Mark Lewis aborde une prostituée en ayant dissimulé dans son pardessus une petite caméra 16 mm qu'il a mise en action. Arrivé dans la chambre, Mark met sa caméra sur pieds et s'approche de la prostituée, bientôt totalement horrifiée.
Chez lui, Mark se projette cette séquence. Le lendemain, il retourne sur les lieux où il était le soir précédent pour filmer la police transportant le corps de la prostituée assassinée. Mark se rend ensuite chez un droguiste qui vend des magazines érotiques et qui l'emploie pour photographier des modèles féminins en tenue légères. Mark arrondit ainsi ses modestes fins de mois d'assistant caméraman.
Mark fait la connaissance de sa jeune voisine, Helen, qui est attirée par le jeune homme en même temps qu'intriguée par son étrange comportement. Mark, cependant commet un nouveau crime, puis, torturé par sa névrose, tente d'avoir recours à un psychiatre.
Au cours de ses fréquentes rencontres avec Helen, Mark dévoile petit à petit les fondements de sa personnalité : il est le fils d'un professeur qui a consacré sa vie à l'étude de la scoptophilie (le besoin maladif d'épier autrui) et a pris son propre fils comme sujet d'expérience. Obsédé par la puissance magique du regard, Mark, par ses délirantes tentatives, essaie de retrouver et d'exorciser la peur qui ne le quitte plus depuis son enfance.
Helen, l'attendant un jour dans son laboratoire, projette par curiosité l'un de ses films et découvre ainsi son horrible secret. Mark survient, traqué par la police... Misérable esclave de sa névrose, il se tue sous les yeux horrifiés d'Helen en déployant le trépied de sa caméra qui dissimule un poignard. Il parachève ainsi son exploration terrible en se filmant durant son suicide.
C'est Leo Marks, le scénariste, qui propose à Powell cette histoire de scoptophilie, ce besoin maladif de regarder. Powell transforme ce terme d'aliéniste en "Peeping Tom", terme familier pour voyeur mais accepte d'amblée ce sujet qui semble alors enthousiasmer les milieux cinématographiques anglais. Powell signe alors un contrat de distribution avec Nat Cohen et Stuart Levy, les patrons de Anglo-Almalgameted Films... qui ne le soutiendront pas lorsque le film sera violemment attaqué par la critique et ses premiers spectateurs.

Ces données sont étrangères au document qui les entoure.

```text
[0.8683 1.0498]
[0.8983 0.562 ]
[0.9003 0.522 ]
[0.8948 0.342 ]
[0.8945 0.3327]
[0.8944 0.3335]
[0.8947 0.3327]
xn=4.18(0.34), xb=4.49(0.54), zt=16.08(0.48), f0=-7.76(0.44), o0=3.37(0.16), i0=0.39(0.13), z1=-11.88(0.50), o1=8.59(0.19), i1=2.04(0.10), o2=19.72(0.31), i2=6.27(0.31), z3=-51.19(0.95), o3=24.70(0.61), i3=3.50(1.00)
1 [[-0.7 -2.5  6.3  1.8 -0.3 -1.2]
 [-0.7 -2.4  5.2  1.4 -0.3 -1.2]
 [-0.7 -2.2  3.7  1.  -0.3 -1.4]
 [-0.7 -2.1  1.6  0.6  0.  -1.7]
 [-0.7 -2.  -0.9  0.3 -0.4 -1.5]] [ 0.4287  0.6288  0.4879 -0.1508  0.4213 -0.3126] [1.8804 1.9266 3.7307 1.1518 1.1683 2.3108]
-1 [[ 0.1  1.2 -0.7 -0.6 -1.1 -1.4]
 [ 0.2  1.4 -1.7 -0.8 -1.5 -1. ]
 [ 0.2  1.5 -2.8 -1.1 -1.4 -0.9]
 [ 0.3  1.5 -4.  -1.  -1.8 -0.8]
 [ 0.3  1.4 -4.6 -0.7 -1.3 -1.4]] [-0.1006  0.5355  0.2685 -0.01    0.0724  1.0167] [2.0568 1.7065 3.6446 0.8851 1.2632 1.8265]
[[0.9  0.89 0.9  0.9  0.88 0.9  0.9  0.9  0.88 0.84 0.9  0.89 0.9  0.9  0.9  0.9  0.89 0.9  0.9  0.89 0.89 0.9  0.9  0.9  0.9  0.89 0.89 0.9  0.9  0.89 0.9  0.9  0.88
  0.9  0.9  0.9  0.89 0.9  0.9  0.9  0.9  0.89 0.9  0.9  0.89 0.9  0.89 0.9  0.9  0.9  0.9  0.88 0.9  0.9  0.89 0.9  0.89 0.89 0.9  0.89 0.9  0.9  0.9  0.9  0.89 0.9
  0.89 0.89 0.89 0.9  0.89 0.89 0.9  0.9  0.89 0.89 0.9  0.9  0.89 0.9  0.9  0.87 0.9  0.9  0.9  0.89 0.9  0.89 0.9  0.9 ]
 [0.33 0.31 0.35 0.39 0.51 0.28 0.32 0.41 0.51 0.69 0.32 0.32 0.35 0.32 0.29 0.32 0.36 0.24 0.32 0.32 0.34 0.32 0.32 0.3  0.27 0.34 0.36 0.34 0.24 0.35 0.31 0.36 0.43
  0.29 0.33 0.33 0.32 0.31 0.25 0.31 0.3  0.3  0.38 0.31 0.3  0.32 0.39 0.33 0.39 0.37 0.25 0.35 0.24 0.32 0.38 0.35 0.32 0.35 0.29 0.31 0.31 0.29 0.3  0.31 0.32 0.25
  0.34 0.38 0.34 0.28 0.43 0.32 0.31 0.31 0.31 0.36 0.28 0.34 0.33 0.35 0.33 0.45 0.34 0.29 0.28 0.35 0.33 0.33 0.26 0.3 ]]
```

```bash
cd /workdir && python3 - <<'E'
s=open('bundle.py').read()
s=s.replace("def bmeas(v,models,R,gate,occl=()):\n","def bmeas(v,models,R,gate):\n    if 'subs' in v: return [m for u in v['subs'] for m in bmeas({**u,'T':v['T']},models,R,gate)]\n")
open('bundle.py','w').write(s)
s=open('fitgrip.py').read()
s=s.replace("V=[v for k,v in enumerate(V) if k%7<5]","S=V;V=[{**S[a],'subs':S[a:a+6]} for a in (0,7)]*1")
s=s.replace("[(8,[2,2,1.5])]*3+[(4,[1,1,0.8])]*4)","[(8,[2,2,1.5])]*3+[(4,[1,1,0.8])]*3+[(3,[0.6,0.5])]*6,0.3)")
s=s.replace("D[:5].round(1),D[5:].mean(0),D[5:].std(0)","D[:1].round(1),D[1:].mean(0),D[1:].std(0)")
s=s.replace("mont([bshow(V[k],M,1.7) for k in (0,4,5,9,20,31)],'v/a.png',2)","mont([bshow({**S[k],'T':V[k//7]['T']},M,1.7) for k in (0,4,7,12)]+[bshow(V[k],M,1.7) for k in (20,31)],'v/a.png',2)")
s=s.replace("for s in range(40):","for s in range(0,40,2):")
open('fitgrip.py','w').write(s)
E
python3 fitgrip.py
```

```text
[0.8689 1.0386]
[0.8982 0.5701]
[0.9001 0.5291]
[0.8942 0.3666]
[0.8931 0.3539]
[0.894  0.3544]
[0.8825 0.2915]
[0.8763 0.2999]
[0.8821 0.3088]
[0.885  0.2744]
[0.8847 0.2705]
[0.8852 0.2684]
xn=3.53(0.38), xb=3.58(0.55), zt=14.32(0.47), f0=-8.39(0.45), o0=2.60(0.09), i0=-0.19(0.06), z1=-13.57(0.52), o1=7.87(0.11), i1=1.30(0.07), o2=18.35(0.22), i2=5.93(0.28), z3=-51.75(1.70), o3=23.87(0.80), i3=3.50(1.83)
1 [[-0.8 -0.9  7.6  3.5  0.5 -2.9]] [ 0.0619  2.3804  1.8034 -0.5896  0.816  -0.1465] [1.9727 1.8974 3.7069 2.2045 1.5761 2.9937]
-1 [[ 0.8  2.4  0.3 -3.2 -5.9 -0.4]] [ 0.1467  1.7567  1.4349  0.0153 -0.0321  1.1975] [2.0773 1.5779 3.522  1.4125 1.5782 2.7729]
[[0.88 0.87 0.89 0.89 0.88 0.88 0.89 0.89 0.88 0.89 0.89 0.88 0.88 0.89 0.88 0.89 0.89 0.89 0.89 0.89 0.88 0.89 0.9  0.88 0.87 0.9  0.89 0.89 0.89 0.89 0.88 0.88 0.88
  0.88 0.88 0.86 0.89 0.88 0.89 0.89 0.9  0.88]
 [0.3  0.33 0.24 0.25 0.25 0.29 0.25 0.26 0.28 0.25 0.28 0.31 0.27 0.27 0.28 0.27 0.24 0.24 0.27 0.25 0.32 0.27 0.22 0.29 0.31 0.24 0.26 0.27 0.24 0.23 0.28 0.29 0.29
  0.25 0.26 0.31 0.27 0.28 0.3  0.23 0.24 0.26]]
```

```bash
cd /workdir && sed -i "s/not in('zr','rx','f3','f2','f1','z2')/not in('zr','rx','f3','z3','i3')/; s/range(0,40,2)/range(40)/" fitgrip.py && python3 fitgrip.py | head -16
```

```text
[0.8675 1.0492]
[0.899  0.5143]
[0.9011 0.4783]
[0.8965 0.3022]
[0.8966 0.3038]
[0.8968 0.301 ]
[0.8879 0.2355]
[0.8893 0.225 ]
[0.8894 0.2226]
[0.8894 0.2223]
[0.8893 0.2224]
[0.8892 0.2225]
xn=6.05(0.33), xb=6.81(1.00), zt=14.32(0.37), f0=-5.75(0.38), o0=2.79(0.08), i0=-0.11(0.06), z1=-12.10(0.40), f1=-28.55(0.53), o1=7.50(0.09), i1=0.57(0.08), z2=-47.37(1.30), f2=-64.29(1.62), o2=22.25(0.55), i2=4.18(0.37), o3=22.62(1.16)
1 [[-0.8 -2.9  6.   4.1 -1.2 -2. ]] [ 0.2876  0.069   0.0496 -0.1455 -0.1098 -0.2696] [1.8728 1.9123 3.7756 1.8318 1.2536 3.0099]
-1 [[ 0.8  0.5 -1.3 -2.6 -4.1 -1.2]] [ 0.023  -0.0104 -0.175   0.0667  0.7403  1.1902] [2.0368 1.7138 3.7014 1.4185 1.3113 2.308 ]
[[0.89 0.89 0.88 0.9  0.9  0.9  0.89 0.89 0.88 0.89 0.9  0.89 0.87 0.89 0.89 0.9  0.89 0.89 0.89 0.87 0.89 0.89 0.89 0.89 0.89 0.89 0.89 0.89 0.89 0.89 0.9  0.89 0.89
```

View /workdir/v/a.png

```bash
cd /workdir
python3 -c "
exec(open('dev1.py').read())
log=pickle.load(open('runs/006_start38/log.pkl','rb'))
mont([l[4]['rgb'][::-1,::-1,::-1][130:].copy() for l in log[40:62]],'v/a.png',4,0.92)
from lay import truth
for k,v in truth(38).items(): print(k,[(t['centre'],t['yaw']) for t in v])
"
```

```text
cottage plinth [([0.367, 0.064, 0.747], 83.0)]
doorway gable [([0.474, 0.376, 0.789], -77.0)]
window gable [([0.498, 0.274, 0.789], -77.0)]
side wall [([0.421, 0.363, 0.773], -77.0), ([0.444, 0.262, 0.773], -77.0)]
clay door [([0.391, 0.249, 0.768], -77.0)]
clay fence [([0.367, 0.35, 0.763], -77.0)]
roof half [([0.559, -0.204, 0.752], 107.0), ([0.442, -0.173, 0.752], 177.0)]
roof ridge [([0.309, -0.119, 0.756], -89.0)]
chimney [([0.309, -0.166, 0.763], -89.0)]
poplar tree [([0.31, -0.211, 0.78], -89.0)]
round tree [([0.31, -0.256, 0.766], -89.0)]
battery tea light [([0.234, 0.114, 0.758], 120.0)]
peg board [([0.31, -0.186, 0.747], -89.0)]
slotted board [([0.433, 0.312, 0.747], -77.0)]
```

Sans doute, ceux-ci ont trouvé dans la description des séquences, assez crues, avec la prostituée ou du bon bourgeois qui achète des photos cochonnes, un portait assez fidèle mais guère reluisant du refoulement sexuel de l'époque. Mais l'insistance sur le côté maladif et physique de la pulsion (le visage déformé de Loraine, l'expérience du père) les a choqués alors qu'ils s'attendaient peut être à un Fenêtre sur cour anglais.Ce sera pourtant bien ce thème de la pulsion voyeuriste qui fera ensuite la gloire du film sans que cela soit pourtant le sujet profond du film. Powell traite bien davantage du thème de l'enfant martyre jouissant, parvenu à l'adolescence, d'une transposition du traumatisme initial. Dans le film dans le film, en noir et blanc, qui raconte les expériences traumatisantes du père sur le fils, Michael Powell joue le père. Son propre fils, Bouba, joue Mark enfant.
Mark adolescent a transformé l'objet scientifique, la caméra, en ce qu'elle fut pour lui, un objet du supplice, avec son poignard dissimulé dans l'un des pieds du trépied. Il lui a aussi adjoint un miroir déformant qui se fixe au-dessus de l'objectif pour que les victimes aient encore plus peur de voir leur propre image, terrifiée et déformée, dans le réflecteur.
Mark semble vouloir vérifier avec des moyens terribles, disproportionnés
et jouissifs que, filmé, nul n'échappe à la peur. Ce
n'est que dans le suicide final qu'il peut se libérer de l'emprise
du père et déclarer : "Je suis content d'avoir peur".
Il assume ainsi enfin l'horrible gâchis de la transmission et de l'éducation
qui ne s'est pas opérée. L'exigence paternelle inflexible et
le besoin de protection de l'enfant s'entendent dans le fondu au noir final
:
-"Ne fais pas l'idiot, il n'a pas de quoi avoir peur".
-"Bonne nuit papa, donne-moi la main'.
...tragique.
Jean-Luc Lacuve le 29/05/2010
Source :
Michel Powell, Million dollar movie ou Une vie dans le cinéma tome 2, Institut lumière/ Actes sud. Autobiographie traduite par Jean-Pierre Coursodon, préface de Martin Scorsese, 1992 et 2000 pour la traduction française, pages 463 à 508.